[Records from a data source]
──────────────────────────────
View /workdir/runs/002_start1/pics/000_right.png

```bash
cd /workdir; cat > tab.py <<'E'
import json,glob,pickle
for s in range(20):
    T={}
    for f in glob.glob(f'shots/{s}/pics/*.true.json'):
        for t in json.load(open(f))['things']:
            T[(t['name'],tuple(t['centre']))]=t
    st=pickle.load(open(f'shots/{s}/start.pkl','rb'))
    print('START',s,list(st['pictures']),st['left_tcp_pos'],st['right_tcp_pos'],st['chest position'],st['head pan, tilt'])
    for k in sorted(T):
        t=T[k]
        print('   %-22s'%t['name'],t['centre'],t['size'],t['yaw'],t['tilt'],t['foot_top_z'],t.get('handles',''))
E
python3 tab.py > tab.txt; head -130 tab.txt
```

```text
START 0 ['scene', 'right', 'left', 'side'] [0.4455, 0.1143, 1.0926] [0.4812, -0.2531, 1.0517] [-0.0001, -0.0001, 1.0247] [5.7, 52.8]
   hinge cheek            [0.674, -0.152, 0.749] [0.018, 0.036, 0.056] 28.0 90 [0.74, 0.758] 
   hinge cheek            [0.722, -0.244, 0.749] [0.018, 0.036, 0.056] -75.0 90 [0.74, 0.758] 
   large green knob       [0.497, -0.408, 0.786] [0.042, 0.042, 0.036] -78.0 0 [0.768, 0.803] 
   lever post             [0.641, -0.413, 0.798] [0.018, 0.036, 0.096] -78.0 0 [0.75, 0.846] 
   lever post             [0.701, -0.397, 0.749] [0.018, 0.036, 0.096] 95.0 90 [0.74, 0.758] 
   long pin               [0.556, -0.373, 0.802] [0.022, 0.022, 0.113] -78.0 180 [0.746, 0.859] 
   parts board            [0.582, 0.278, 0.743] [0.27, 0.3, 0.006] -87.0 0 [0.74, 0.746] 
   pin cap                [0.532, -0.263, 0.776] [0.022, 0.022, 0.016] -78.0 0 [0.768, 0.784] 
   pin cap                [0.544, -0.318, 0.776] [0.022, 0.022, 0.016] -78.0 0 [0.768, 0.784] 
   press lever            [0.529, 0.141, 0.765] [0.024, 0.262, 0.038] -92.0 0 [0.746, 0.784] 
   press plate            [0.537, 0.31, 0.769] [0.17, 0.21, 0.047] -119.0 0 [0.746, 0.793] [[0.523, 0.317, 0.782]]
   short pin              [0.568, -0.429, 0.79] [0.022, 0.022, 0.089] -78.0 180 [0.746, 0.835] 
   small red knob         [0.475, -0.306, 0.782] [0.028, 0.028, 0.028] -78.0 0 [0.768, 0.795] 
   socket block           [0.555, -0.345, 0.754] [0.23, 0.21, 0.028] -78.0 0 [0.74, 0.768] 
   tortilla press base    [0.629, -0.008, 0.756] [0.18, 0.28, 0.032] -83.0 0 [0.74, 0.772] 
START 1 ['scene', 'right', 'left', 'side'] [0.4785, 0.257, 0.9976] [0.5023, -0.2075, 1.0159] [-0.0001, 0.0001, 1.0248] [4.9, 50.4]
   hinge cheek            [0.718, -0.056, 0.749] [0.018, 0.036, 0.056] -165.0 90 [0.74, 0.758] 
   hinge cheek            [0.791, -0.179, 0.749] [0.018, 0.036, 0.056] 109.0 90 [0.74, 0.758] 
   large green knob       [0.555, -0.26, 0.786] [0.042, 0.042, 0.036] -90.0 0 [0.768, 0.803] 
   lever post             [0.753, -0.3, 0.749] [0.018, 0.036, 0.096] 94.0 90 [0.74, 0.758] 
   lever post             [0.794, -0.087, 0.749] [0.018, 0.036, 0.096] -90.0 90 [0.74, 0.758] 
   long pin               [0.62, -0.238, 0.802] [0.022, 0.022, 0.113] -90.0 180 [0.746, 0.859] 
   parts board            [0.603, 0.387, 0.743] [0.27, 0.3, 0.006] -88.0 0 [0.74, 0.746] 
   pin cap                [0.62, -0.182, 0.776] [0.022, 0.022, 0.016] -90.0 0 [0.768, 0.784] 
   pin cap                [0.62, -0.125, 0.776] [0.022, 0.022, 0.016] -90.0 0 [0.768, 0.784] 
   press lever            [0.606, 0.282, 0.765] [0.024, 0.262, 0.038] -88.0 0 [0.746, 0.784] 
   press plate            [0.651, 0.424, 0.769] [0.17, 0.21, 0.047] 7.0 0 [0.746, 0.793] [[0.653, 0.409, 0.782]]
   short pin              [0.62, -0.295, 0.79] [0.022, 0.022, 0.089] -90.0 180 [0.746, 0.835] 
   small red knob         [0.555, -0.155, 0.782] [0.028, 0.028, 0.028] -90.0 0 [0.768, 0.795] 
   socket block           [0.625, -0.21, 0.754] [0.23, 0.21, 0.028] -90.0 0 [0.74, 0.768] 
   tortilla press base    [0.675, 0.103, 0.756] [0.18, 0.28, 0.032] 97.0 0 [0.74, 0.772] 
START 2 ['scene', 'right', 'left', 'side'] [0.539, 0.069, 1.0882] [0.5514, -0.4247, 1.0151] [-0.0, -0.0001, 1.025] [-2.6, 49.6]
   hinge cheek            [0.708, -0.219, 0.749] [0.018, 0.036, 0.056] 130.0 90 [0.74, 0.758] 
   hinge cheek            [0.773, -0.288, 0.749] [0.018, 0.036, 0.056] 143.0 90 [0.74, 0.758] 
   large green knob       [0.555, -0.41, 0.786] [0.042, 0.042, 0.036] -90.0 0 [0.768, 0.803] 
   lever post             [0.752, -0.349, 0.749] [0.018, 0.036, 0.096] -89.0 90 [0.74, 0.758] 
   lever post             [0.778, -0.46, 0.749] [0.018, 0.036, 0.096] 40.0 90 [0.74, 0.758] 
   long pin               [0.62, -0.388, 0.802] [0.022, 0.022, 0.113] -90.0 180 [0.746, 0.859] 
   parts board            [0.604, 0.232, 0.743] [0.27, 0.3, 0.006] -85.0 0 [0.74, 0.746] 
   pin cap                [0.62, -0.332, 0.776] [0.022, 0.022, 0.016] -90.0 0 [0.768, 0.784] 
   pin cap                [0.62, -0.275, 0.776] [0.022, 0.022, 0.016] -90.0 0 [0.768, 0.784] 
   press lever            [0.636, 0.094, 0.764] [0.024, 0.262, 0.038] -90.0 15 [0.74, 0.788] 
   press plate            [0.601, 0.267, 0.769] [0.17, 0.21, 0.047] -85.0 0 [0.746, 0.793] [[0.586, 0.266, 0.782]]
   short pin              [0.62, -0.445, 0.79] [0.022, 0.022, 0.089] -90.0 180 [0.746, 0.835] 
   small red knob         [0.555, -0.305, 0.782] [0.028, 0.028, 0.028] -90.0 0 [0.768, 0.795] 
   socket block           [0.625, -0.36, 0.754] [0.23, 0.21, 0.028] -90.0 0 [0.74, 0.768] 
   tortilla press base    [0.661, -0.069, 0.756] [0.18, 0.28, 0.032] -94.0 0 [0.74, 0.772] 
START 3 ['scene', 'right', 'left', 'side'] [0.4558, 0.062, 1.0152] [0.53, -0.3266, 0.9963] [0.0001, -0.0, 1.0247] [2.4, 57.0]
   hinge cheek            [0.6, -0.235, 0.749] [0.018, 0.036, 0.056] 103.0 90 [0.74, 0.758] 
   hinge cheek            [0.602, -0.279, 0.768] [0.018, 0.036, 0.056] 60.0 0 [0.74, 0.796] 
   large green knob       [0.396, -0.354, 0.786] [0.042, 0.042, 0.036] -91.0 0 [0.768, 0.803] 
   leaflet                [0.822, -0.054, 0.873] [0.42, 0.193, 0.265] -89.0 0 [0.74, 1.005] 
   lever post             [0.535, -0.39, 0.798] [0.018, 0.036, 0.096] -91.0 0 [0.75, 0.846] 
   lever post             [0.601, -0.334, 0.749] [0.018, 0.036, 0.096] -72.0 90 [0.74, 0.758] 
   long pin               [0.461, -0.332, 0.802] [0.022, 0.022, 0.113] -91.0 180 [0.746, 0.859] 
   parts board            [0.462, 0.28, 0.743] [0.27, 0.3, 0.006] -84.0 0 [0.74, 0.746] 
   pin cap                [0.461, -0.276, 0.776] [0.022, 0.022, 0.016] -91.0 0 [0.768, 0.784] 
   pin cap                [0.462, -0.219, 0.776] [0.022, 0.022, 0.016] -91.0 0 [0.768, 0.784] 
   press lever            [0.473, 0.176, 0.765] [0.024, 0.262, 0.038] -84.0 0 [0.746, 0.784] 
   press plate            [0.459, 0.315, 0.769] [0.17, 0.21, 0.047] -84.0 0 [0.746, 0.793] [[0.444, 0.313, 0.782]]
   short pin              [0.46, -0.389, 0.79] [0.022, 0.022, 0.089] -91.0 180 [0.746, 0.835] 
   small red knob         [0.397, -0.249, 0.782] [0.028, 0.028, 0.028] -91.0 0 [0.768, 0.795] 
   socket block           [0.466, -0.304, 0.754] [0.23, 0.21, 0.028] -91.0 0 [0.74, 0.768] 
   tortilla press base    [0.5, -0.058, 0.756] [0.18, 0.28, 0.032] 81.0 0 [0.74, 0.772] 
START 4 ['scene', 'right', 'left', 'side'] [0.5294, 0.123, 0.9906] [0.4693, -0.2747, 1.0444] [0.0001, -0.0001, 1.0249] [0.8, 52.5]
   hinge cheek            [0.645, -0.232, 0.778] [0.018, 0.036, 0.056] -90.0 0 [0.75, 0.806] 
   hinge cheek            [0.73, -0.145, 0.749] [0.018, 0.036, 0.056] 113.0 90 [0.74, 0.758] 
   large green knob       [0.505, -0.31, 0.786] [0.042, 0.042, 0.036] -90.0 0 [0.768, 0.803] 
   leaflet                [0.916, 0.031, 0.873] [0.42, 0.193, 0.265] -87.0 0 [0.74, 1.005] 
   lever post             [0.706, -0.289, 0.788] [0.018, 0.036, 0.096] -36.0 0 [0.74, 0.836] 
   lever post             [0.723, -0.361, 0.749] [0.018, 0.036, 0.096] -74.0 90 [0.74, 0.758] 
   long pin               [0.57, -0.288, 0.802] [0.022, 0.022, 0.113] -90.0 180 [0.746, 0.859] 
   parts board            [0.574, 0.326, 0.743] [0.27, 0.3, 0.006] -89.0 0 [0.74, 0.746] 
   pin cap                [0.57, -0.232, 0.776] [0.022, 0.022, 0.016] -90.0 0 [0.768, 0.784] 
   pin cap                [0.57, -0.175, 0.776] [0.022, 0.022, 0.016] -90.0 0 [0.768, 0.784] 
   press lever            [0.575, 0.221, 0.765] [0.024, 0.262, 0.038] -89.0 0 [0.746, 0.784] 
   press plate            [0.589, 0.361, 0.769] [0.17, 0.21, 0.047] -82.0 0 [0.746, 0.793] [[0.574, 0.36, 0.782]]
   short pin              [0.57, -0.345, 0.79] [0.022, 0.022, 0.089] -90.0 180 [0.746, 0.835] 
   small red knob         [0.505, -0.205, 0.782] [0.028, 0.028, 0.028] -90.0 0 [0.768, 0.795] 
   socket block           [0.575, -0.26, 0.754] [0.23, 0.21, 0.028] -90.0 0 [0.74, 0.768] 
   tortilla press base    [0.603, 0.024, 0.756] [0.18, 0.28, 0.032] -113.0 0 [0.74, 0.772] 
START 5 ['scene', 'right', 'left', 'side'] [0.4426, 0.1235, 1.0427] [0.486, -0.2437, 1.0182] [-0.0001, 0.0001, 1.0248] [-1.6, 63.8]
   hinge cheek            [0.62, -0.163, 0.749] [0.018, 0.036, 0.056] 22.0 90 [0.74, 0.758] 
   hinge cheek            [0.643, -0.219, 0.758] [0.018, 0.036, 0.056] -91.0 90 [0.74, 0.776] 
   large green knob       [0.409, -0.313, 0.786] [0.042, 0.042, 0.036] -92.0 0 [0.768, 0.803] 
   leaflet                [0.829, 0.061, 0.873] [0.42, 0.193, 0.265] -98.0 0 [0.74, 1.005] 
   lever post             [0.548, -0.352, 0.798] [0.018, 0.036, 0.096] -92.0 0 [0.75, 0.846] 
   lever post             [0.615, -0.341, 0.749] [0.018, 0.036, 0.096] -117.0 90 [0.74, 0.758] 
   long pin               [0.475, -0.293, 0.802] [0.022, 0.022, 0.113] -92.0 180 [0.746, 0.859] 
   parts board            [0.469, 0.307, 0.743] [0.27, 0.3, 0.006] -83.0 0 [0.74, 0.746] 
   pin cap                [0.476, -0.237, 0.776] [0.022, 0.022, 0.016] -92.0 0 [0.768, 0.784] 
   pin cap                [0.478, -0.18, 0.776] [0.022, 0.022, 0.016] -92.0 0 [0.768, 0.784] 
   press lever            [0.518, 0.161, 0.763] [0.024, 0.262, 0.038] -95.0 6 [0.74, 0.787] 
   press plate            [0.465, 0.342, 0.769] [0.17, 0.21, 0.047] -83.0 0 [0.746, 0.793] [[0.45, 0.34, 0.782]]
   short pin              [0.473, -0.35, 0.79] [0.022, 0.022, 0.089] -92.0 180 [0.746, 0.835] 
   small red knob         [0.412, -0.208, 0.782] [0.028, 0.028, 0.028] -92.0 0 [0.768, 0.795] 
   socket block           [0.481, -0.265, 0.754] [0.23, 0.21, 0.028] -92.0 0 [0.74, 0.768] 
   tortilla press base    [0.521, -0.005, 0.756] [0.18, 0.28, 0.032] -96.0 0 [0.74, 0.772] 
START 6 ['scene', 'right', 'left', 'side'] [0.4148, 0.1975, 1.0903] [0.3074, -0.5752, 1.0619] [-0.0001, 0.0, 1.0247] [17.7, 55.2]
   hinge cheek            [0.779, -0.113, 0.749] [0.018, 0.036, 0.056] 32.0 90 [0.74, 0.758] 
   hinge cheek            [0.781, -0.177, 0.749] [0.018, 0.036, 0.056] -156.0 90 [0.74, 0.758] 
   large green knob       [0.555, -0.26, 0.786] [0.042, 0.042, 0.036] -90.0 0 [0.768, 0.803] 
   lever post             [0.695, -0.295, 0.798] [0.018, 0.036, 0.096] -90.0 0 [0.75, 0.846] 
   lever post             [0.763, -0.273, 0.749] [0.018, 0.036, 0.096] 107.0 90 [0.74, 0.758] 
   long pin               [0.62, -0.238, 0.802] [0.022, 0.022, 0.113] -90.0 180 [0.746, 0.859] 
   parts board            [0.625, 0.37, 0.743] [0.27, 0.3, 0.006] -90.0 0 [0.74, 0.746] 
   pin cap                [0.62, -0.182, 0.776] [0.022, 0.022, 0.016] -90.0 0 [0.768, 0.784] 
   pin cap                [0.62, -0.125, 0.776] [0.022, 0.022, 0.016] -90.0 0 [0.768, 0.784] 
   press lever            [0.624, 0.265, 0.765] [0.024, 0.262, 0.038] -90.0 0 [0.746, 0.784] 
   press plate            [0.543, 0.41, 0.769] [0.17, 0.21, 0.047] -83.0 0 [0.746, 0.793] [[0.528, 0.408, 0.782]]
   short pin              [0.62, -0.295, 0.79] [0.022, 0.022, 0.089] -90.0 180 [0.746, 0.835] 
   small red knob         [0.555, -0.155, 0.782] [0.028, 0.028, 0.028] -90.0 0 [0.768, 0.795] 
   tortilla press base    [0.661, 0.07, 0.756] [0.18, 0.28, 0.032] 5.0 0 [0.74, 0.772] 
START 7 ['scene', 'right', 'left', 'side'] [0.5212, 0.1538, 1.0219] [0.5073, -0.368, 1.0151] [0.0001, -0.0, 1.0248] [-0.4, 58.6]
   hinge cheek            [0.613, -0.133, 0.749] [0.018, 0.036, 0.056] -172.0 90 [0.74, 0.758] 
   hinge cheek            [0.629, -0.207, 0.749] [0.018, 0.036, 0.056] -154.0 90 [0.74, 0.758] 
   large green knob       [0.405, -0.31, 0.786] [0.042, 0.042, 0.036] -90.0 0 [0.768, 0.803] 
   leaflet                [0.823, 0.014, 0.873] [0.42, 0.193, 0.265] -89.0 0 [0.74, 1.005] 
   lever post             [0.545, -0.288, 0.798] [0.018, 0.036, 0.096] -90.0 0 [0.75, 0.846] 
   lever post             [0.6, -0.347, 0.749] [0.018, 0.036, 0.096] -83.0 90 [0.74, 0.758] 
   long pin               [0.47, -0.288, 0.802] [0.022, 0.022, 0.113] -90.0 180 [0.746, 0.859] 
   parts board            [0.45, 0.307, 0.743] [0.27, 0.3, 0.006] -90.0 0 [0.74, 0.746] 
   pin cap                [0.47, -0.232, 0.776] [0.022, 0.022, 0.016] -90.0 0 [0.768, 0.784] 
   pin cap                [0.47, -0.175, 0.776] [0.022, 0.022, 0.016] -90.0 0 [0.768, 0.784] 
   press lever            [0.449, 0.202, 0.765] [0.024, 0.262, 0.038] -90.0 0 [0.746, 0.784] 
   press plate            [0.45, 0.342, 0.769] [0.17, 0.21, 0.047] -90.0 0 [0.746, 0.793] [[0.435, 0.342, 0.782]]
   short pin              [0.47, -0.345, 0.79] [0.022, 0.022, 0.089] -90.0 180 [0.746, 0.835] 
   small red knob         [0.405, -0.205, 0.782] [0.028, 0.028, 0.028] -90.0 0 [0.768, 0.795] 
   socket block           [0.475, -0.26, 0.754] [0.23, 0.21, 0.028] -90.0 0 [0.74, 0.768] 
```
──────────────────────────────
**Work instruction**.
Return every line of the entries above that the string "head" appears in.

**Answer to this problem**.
    print('START',s,list(st['pictures']),st['left_tcp_pos'],st['right_tcp_pos'],st['chest position'],st['head pan, tilt'])
python3 tab.py > tab.txt; head -130 tab.txt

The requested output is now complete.